EDIT: A couple of things I didn’t mention that have stuck with me since I watched the episode.
First, I really loved Abe’s speech about marriage meaning that people change. Him talking about how different Rose was when they were younger, and how much he still loves her, but that part of that love is accepting those changes. It’s a warning, in the vague way that Abe makes warnings, that Midge has changed and that Joel really loves her, he’s going to need to accept that. It’s very sweet in its way.
The echo of it is the exchange between Midge and Joel about her bra. Her confession that she unhooked all but one of the latches for him is funny in its way, but also indicative of all the hidden work she did to make his life easier, the invisible labor to make him feel like he was the projection of 1950s masculinity and domestic bliss they wanted to maintain. He asks about the red marks on her back, and she admits that she powdered them before to hide the redness.
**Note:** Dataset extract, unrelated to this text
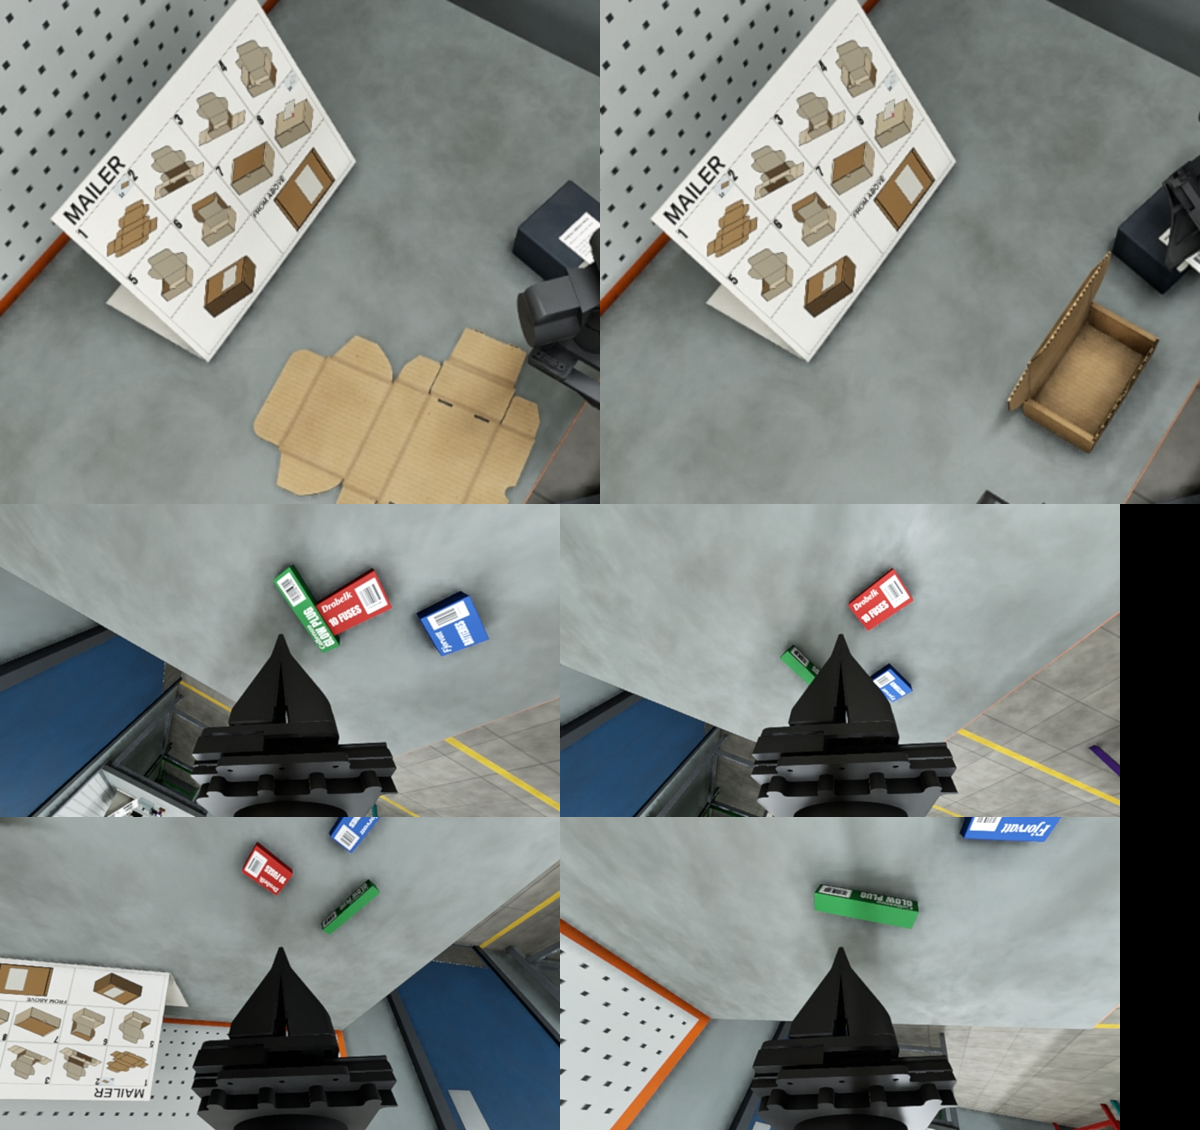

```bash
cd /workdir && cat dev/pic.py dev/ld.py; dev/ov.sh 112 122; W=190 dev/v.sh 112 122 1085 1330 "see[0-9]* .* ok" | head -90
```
It's all part and parcel with the way that Midge wasn’t able to be herself, to be at ease, under the mutual expectations of their marriage, and how any reconciliation would need to acknowledge those changes.
Joel seems to want things to go back to how they were, only with him truly assuming the role of manly success and provider rather than pretending to play the part. Little does he realize that it would mean an entirely different call sheet this time around. We’ll see how it goes.